The GSMA’s IPN Hub is also an important part of supporting local businesses in PAYG solar. Because the GSMA encourages mobile operators connected to the IPN Hub, small companies without the same resources or existing customer base don’t have to do this independently. And we’re really excited that this is paving the way for other PAYG models outside of solar, such as biogas and water.

Some solar companies use SIM cards in their devices to remotely monitor and control the device. What’s new in this space?

The PAYG model allows customers to pay regularly for the solar system. Some companies use GSM monitoring to provide the remote control capability for the unlocking the device on payment. This monitoring can also be used to perform preventative maintenance. Some companies are moving further into the IoT space whereby their solar systems receive information via algorithms pulling from multiple sources. We have a grantee called SolarWorks! which is combining the usage data with weather predictions to improve battery performance and reduce system downtime. Our grantee SunCulture provides PAYG solar irrigation and they use a SIM card in the pump which receives soil data and weather data that inform the need to irrigate.

But it is important to remember that sensors cost money and transmitting data involves charges. Companies must, therefore, make choices.

Many of the examples that you gave are from smaller organisations. How are the larger companies approaching the market?

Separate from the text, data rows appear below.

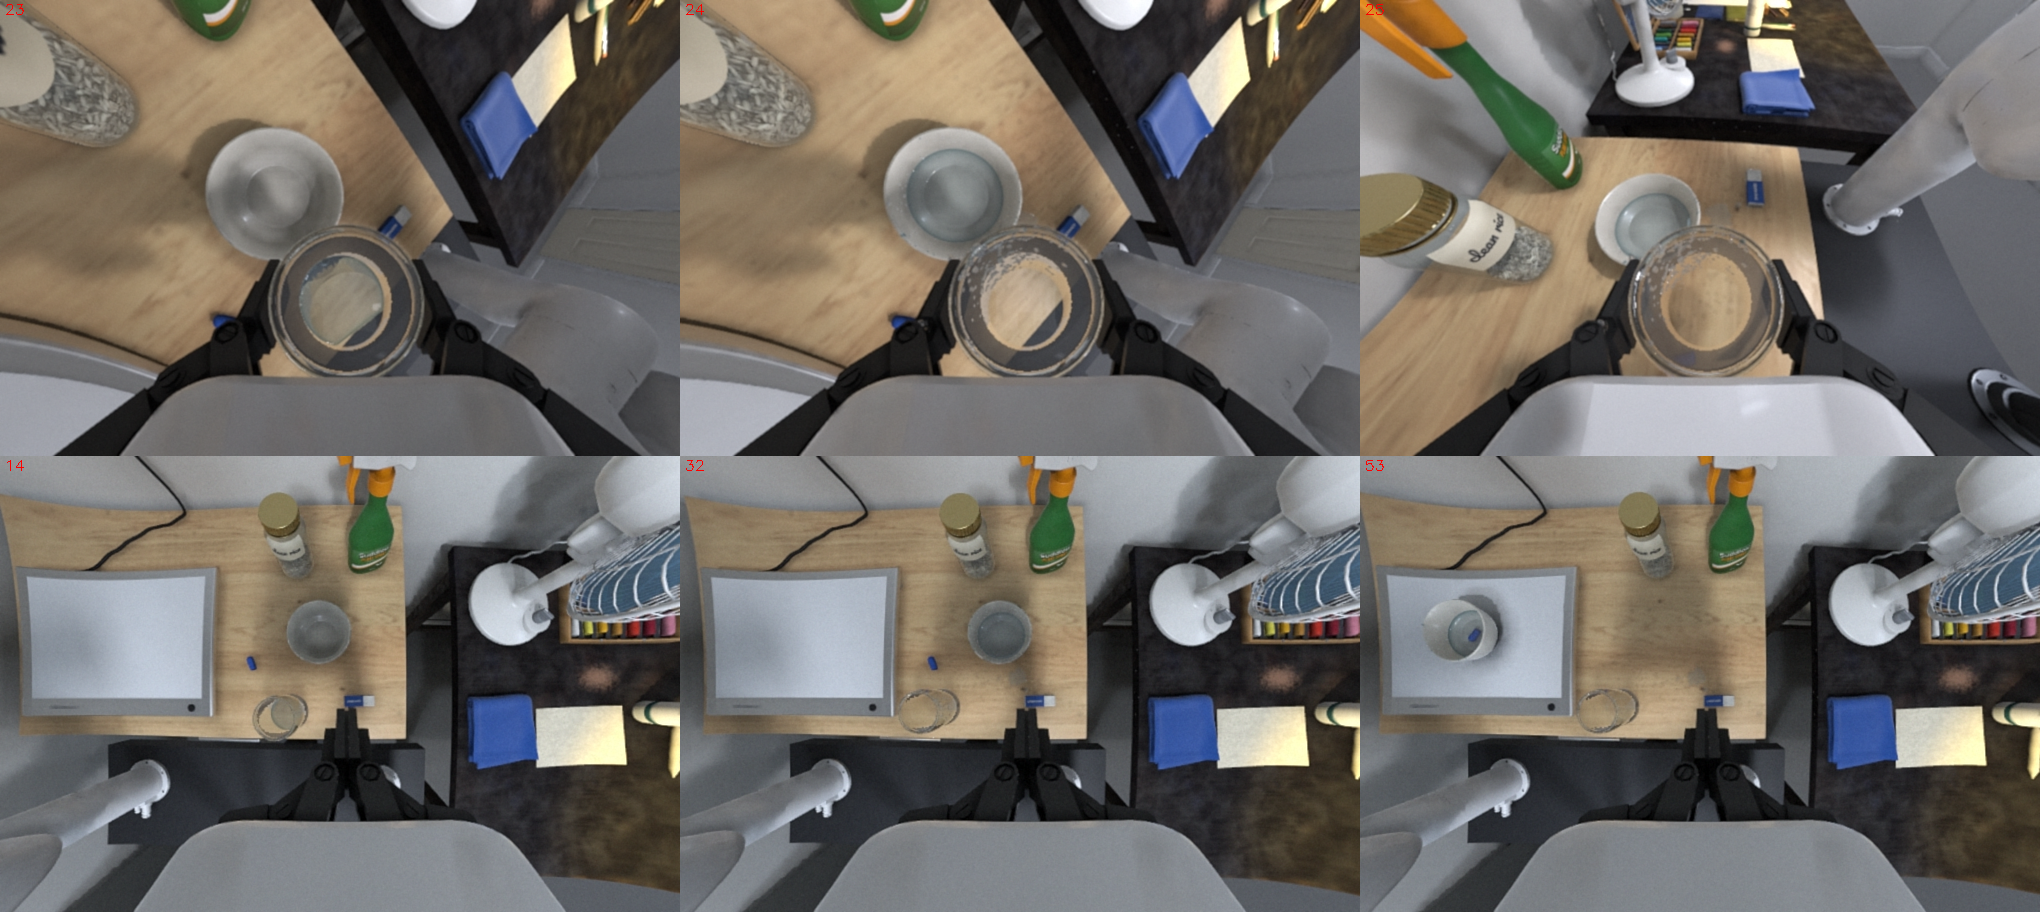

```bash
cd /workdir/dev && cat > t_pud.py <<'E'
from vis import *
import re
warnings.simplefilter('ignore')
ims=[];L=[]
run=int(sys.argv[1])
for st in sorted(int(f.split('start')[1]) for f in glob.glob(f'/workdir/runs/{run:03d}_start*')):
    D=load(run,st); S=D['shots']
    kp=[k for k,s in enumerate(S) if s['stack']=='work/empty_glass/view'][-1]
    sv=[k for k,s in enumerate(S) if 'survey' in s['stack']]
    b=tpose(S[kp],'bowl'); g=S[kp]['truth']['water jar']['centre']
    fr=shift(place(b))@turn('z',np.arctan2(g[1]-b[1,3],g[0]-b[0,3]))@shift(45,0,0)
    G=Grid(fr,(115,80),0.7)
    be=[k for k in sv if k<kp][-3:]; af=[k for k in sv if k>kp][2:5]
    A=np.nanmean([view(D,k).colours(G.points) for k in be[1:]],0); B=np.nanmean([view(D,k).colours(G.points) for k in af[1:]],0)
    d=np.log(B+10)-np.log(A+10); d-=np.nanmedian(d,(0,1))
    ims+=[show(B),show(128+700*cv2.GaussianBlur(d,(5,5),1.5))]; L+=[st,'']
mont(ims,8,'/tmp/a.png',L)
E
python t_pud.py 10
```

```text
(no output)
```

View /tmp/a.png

We’re interested in how mobile can enable access to energy, water and sanitation services, so that also involves large urban utilities and mobile operators. In fact, the larger companies are very important to this space because they already have huge customer bases which help new innovations to scale faster. For example, we have supported the Lilongwe Water Board and currently have a grant with the Kampala Capital City Authority — both government bodies — to adopt mobile-enabled services. And while CityTaps is a start-up, their clients are of course large water utilities. The opportunity to use mobile is not new to these companies, but providing utilities with the funds and the technical support to trial this is very important.

We’ve also written in our Annual Report about the increased appetite that mobile operators have in this space, especially PAYG solar, though of course, they each have a different view on their role in these innovative businesses. MTN is involved in partnerships with several organisations across their markets in Africa. A start-up will come to the local MTN office and say, “your customers do not have electricity to charge their phones and I can get it to them.” The local MTN country officer would get that. With our grantee Fenix, which was recently acquired by the global utility company ENGIE, MTN Uganda’s marketing partnership was very important to their growth. Orange has received two grants from the GSMA; one to develop their own PAYG solar business in Madagascar and another to develop smart-metering for mini-grids in Burkina Faso. They are launching these models across their markets in Western Africa.

One other exciting evolution in the synergy between mobile operators and PAYG solar companies is that we’re starting to see more companies selling smartphones on a pay-as-you-go basis, as an add-on product to solar home systems or cook-stoves. Our grantee Vitalite is trialling this in Zambia, as are other companies elsewhere. If you look at it this way, PAYG is becoming more like a platform.

For the GSMA, working across start-ups, large corporations and government-operated organisations has its challenges, but we believe that these actors all have an important role to play in enabling energy, water and sanitation access.